Anyone already trying to divine which documentary will win the 2017 Oscar might be convinced by the last decade of honorees that it requires, at a minimum, profiling a celebrity or musician. Dawson City: Frozen Time doesn't exactly have either, although it does feature a colorful cast of characters whose fortunes (and misfortunes) come to light after a bulldozer uncovers 533 nitrate prints in the crater of a former Yukon swimming pool during the 1970s. Playing as part of MoMA's annual Academy Awards "Contenders" series, Dawson City relies nearly entirely on that found footage and minimal dialogue. Director Bill Morrison's technique lets the gold rush boomtown—the last stop on the North American circuit for nitrate films—tell its own story.

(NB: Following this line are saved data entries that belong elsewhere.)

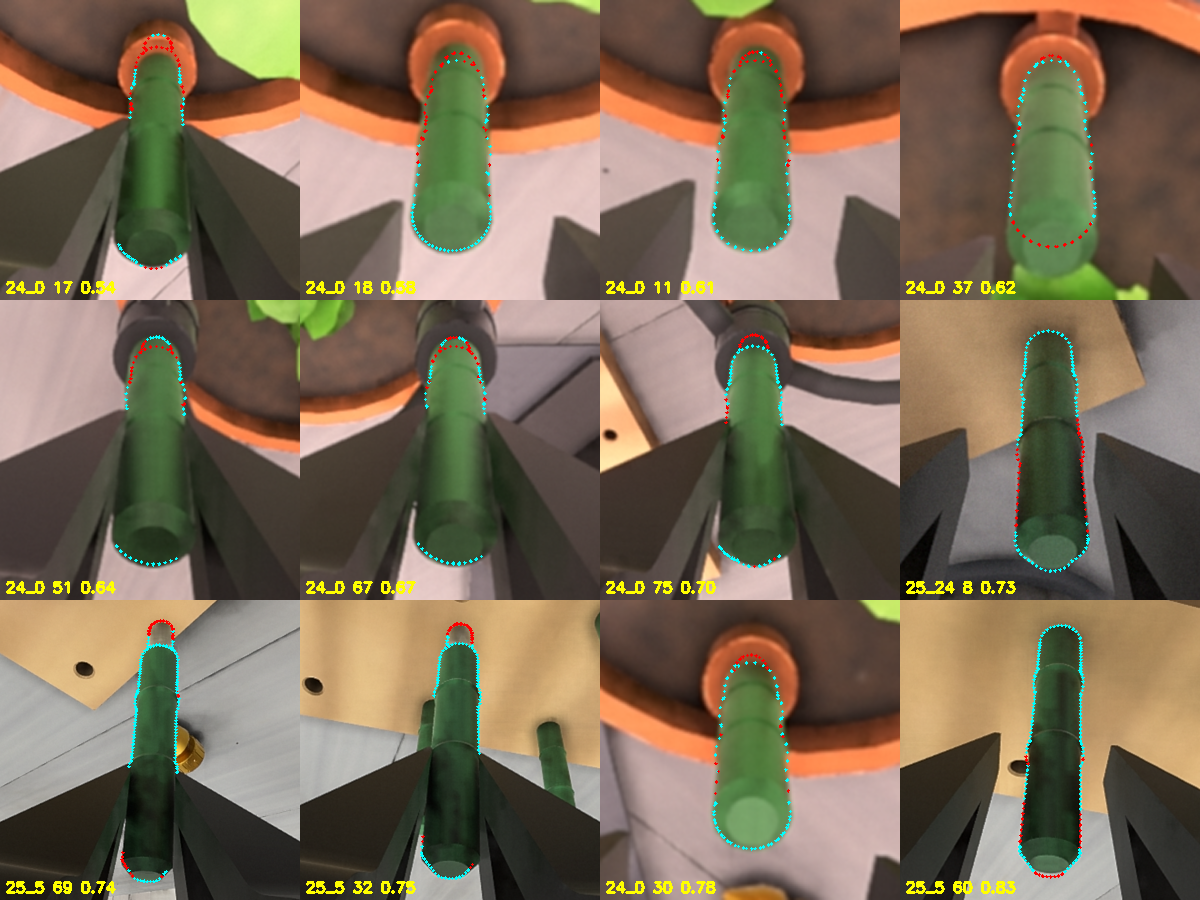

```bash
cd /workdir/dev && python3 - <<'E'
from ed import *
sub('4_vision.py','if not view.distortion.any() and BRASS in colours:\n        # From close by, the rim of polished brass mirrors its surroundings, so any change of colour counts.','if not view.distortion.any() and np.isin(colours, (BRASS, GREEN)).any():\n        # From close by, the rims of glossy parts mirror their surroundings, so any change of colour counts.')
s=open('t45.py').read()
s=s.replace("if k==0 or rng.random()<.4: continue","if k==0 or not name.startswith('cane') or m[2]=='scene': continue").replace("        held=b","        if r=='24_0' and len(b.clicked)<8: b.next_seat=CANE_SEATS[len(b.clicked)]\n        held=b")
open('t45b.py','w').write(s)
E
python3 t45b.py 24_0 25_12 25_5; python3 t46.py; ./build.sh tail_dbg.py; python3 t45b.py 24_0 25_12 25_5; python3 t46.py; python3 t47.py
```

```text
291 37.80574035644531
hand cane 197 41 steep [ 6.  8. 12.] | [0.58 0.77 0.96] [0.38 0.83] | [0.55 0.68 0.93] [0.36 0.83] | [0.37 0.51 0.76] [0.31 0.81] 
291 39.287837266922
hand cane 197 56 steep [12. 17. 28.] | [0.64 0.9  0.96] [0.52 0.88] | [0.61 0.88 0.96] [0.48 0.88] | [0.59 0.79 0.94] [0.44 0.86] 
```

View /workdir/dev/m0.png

What Dawson City might lack in obvious star power, though, it potentially makes up in its almost religious reverence for the physical medium of film—always a good angle with Academy voters. Playing at MoMA on 35mm, the experience might pale in comparison to what it must have been like to watch the silver sparkle of nitrate after it was painstakingly recovered and restored, but even the flicker of safety film in a crowded Manhattan theater will edge viewers closer to that initial thrill. Additionally, as the cinematic arts continue their steady march towards all things digital and VR, the curl of half-degraded reels pulled from permafrost—a discovery that, in turn, was captured on film in the 1970s — might even spark momentary despair that such a find of "digital cinema packages" will not be made at some point in the distant future.
The rare nitrate footage in Dawson City will excite any diehard cinephile — one of the most exceptional discoveries is footage from the 1919 World Series — but even casual moviegoers will find themselves invested in the boom and bust of what was truly once the wild, wild west. While much of what audiences see of the actual town of Dawson City comes from fictional films, it is a charming reminder of how much of life is art, and vice versa. While there might be bigger and flashier names in documentaries competing for the 2017 Oscar, none will have quite the unexpected molten shimmer as Dawson City.